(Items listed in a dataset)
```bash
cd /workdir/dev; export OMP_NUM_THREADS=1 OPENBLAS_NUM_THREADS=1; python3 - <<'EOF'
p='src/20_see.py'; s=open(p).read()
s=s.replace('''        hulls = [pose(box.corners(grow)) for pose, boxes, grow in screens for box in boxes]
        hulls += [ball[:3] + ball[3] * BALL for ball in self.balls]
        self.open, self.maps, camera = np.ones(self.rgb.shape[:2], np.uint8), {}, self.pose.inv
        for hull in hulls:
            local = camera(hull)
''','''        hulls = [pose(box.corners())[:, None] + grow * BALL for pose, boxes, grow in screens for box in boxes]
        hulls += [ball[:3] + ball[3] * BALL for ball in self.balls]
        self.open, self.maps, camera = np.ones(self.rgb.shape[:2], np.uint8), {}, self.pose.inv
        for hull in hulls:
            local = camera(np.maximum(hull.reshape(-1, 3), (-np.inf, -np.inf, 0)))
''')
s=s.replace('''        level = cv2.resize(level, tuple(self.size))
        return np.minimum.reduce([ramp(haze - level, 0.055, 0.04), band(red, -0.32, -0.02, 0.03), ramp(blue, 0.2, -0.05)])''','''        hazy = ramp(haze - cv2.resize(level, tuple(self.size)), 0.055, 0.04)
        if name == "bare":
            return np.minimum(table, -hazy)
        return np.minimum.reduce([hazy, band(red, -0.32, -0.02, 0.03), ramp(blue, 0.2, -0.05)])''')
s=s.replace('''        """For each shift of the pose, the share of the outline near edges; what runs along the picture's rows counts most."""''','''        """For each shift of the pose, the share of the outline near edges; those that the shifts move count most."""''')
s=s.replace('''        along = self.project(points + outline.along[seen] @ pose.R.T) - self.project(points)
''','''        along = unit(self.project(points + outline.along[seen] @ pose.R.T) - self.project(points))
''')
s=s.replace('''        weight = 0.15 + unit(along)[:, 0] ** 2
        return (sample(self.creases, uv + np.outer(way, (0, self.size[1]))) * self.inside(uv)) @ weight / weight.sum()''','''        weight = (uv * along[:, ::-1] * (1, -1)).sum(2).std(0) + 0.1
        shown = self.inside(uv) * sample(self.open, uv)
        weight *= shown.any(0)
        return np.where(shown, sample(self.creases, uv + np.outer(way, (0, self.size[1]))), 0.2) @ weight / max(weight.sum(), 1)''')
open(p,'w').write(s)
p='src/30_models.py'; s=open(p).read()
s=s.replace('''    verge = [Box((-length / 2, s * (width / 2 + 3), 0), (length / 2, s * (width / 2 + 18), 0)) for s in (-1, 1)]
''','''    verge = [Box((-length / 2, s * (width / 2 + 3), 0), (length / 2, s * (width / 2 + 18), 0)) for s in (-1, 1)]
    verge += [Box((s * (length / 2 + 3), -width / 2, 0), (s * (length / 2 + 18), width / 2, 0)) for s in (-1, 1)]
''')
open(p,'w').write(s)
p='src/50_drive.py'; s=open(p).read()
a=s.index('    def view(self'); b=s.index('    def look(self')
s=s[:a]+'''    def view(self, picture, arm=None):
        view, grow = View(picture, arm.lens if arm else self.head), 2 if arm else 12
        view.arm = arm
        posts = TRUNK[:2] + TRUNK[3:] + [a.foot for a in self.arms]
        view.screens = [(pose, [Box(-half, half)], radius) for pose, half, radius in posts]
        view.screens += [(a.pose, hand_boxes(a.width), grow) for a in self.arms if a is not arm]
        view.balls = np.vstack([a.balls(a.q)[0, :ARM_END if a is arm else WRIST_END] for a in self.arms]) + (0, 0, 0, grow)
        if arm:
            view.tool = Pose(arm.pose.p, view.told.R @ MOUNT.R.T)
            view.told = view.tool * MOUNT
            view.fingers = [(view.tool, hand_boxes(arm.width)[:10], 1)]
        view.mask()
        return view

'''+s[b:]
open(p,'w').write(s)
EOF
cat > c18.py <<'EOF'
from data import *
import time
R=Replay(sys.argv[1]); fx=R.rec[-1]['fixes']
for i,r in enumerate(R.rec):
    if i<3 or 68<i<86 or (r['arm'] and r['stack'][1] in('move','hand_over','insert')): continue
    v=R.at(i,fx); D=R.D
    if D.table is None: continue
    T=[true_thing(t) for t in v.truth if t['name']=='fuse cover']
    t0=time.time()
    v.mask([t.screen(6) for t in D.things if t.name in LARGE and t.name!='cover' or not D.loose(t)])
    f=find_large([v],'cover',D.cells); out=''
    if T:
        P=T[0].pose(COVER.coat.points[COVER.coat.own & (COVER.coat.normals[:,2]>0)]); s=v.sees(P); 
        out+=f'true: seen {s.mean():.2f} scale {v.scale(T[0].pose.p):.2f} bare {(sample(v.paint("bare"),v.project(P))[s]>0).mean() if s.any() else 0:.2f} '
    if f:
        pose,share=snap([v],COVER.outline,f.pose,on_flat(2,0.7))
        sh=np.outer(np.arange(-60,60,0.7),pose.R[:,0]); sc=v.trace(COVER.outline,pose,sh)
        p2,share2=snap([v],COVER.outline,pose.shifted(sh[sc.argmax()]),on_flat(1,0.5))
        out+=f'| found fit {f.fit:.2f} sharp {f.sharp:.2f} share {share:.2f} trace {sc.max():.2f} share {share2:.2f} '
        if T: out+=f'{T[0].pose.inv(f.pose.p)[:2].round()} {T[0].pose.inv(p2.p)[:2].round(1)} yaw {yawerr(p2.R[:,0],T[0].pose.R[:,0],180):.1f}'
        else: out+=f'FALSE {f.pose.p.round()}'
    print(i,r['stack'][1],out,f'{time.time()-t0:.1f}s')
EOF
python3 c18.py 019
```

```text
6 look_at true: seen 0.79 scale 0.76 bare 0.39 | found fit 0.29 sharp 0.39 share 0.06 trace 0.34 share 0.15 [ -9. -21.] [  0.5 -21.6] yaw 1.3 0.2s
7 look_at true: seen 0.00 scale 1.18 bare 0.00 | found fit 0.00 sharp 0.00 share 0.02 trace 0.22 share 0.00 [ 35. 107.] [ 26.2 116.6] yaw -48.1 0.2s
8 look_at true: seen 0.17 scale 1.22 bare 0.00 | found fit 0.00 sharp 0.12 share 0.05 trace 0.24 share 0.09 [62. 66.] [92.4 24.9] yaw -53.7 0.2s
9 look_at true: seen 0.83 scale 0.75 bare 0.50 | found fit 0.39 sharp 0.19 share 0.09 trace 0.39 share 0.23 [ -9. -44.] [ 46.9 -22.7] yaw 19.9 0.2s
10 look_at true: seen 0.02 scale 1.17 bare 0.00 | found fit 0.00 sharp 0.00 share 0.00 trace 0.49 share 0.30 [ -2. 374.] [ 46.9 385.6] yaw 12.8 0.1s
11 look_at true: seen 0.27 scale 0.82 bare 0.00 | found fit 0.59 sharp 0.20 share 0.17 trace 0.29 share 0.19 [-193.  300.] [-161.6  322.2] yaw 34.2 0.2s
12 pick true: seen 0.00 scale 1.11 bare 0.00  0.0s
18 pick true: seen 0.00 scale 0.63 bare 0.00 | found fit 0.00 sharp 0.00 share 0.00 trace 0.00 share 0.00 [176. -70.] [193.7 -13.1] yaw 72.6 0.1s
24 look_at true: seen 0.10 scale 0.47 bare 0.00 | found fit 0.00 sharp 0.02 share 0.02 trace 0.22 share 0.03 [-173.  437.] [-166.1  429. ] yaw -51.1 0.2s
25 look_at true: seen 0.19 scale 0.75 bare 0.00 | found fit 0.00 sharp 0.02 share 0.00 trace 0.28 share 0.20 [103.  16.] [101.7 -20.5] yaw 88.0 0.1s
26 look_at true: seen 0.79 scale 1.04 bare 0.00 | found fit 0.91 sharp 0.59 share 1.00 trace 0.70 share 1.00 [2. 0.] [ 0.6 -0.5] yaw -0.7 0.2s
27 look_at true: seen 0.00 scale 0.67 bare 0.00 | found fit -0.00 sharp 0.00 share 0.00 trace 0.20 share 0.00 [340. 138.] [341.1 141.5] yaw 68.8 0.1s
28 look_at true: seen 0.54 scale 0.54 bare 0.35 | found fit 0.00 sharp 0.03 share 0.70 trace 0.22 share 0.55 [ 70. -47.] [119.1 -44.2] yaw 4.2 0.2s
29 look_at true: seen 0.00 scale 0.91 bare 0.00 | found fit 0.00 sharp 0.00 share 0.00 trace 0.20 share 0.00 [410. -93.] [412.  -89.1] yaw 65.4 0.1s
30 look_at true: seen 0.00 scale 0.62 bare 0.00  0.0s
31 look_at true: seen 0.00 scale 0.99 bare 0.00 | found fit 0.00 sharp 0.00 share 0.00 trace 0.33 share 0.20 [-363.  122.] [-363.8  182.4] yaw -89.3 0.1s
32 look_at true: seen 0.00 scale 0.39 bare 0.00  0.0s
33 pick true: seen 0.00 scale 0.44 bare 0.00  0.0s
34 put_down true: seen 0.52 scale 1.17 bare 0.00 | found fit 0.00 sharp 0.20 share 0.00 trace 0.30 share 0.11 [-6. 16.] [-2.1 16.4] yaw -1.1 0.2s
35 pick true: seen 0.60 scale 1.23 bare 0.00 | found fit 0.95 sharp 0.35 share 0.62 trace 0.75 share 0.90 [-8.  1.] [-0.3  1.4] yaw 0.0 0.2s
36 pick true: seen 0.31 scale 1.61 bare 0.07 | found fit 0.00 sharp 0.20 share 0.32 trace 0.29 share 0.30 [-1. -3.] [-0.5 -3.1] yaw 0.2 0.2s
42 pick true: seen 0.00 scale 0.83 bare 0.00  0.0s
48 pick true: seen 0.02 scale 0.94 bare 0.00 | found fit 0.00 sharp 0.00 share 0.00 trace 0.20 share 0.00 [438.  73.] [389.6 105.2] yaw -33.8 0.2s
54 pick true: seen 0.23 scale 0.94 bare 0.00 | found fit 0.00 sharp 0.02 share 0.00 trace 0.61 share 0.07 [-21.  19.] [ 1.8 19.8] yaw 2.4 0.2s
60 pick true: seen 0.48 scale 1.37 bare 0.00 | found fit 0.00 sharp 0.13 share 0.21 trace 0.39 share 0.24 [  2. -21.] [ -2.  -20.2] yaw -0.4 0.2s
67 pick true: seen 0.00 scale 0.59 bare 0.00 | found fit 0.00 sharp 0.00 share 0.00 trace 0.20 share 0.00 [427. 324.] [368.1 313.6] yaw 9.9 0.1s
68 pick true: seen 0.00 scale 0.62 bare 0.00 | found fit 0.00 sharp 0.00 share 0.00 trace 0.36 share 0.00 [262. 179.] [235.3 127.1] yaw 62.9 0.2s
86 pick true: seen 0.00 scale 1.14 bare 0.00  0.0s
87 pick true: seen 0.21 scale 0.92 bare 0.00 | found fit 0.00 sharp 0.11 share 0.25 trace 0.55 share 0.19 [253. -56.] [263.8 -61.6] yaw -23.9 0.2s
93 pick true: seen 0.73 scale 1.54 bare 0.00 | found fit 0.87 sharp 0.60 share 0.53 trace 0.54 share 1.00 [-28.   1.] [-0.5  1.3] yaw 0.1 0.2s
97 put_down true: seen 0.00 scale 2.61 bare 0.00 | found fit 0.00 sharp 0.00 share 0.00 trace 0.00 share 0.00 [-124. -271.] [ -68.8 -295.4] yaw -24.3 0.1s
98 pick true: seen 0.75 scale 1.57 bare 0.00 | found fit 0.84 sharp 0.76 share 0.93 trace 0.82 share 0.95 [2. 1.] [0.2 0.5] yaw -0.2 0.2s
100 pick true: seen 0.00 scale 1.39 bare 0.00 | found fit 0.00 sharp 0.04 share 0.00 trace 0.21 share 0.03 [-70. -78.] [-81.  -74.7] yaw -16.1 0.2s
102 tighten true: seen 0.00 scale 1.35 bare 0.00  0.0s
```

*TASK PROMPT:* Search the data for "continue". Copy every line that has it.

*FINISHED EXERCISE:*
    if i<3 or 68<i<86 or (r['arm'] and r['stack'][1] in('move','hand_over','insert')): continue
    if D.table is None: continue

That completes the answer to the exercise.